Both were so locked into the limitations of what they think it means ‘to be an angel’ and the powers that their respective definitions provide them that they could not see any other way. If the impasse between them is not broken, the brief skirmish the Doctor had witnessed would spill out to every inhabited planet and star in the universe, because if the residents of the universe all die in an Angel civil war, there would be none to suffer should the Horrors escape their confinement. That is how the purpose of the Angels would be carried out, if the Doctor and the Chorus do not prevent it.
The Chorus felt that the Doctor’s only real choice was the pragmatic one, just as the only true way of carrying out such a mercy killing is by ensuring that it is never needed. To this end, they had even manipulated their lesser kinfolk in minor ways, such as giving Black Bob and his cohorts the notion of rewarding the Doctor by ‘protecting’ his past companions within their personal histories. This inevitably resulted in pain for the Doctor, for which they offered a regret they admitted to be empty, because they considered it an utterly necessary pain; it drove the Doctor to be at the Taktsang Monastery when Inchon forced open a crack into this reality.
The Doctor was the Chorus’ chosen weapon against the Horrors that were driven out of this universe long ago. Rather than preparing against the day of his failure, they chose to believe that he was not the kind of being who would permit such a defeat to be the last word; he had never done so in the past.

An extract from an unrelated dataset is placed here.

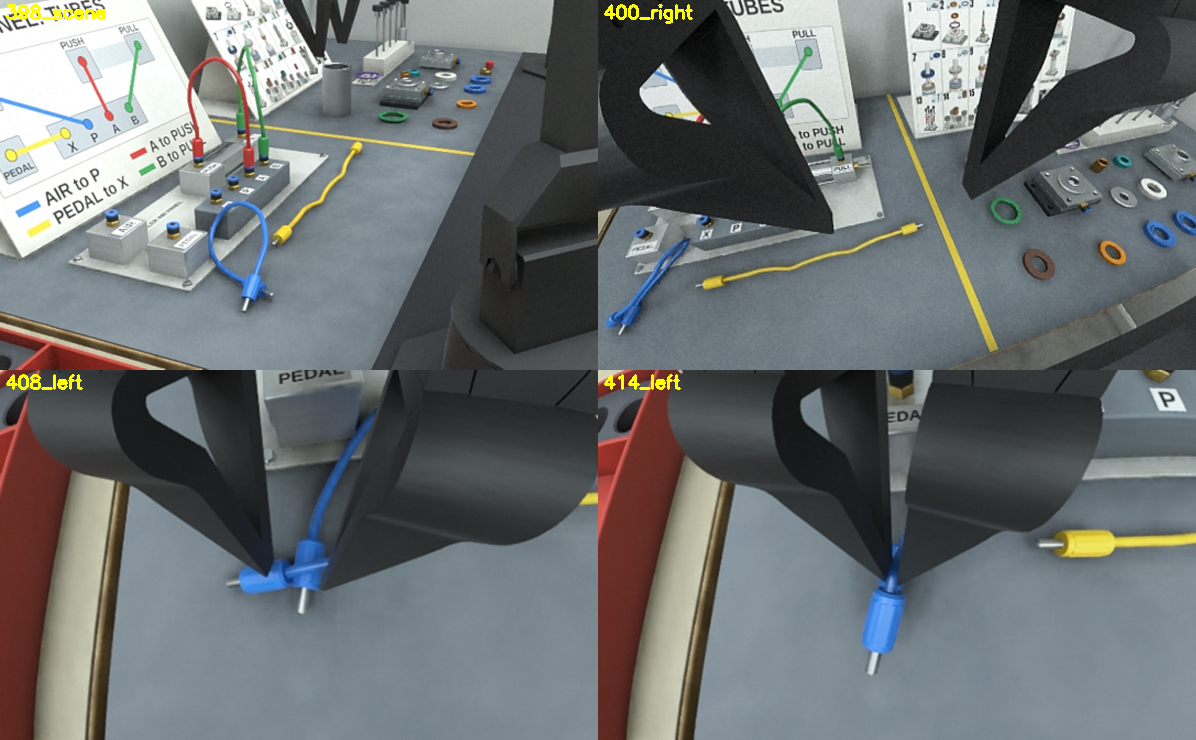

The Chorus had a plan “B”: should it become necessary, they would unite and lead the sentients of the universe in an all-or-nothing suicide mission in opposition to the Horrors, for death was death, regardless of the mechanism, but such death could be empty or the ultimate act of defiance against an unreasonable alternative. But they preferred to bet on the Doctor.
With a new understanding of the stakes, the discussion turned to the situation on the planet below. The Chorus had a solution to the impasse between the two factions, one that only the Doctor could implement. The requirements to enact this solution had been brought here as a result of more manipulations by the Celestial Chorus – an Imperial Cruiser from the Human Empire, a Diplomat of scrupulous fairness and honesty, and the Doctor as a driving force. With such a cast of characters, if the Doctor were himself the playwright, how would he use them to bring about a resolution, Zeus asked.
That question catalyzed the Doctor’s thinking – vague and only partially-formed ideas locked into place. Alpha Centauri had the skills and experience to negotiate recognition of the Angels as a sentient species by the Human Empire and their ruling Federation, joining the thousand other species so recognized. The Captain of an Imperial Cruiser had the authority to then ratify that treaty on behalf of Earth. Since such a treaty would need to be trilaterally binding, it would also require each faction of the Angels to accept the rights of the other – not the Celestial Chorus had any intention of giving any of the participants any free will in the matter. Both sides would therefore be the winners and both the losers – and the cost of their defeat would be their capacity to carry out the Mercy Killing of the Human Empire that had recognized them, which was an act that was only valid if one could see all ends – something that, because of their own involvement, the Angels could not.
The Chorus thus redefined the task for which the Western Angels had brought the Doctor to Beta Lacertae to something with a fixed objective, rather than the vague and open-ended demands of the two Factions.
To encourage diligence, the chorus then “set certain events in motion that should encourage all sides to negotiate with a maximum of alacrity and an intolerance for bogging down in side-issues” and declared their involvement in the crisis to be at an end, and translocated the Doctor and Jangshen to the planet below using the 75th century transmat. Only then did the Doctor realize that he failed to inquire about it when he had the chance; the Angels clearly still have secrets that he has not penetrated – a constant in his universe that is somehow comforting, for the day that he knows everything was the day the universe became boring.
Both Golden Dave and Black Bob demanded to know where the Doctor had gone, and how. He answered them simply by pointing out that a number of celestial beings had an interest in the future of the Universe and some of them had intervened to show him a solution to the problem they had posed him. As he was explaining this, he noticed that the stars had begun to move, and he started trying to determine who was responsible and what they hoped to gain. A soldier from the Arthur C Chester hurried up, his arms raised in a parley gesture, calling for the Doctor, not noticing that several Buddhas had crowded in behind him and outstretched their arms, ready to exile him to the past. The Doctor hastily intervened.
The soldier had a message from Captain Mitchell for the Doctor: Something had broken the planet out of solar orbit; it was beginning to plunge toward Beta Lacertae. The ship cannot escape; its engines were damaged during the brief engagement between the armies of Angels. In three hours, the planet, the ship, and both factions of Angels, plus the Doctor and Jangshen would all be destroyed.
The collision of that much mass with that much momentum would punch a hole through to the core of the star, which will nova shortly thereafter. Worse still, Inchon would be freed, and there would be no-one left to stop him – except the Celestial Chorus and their planned universal lemmings “Plan B”. However, the Doctor realized that it might be possible to repair the engines and save the ship – if the Western Angels held the drives together when they wanted to explode, while the Eastern Angels protected the crew and passengers from the drastic acceleration that would be required. But that would not happen unless they all worked together, and that wouldn’t happen unless a peace was brokered – before the planet was obliterated. This was obviously the ‘gentle nudge toward a solution’ that the Chorus had provided.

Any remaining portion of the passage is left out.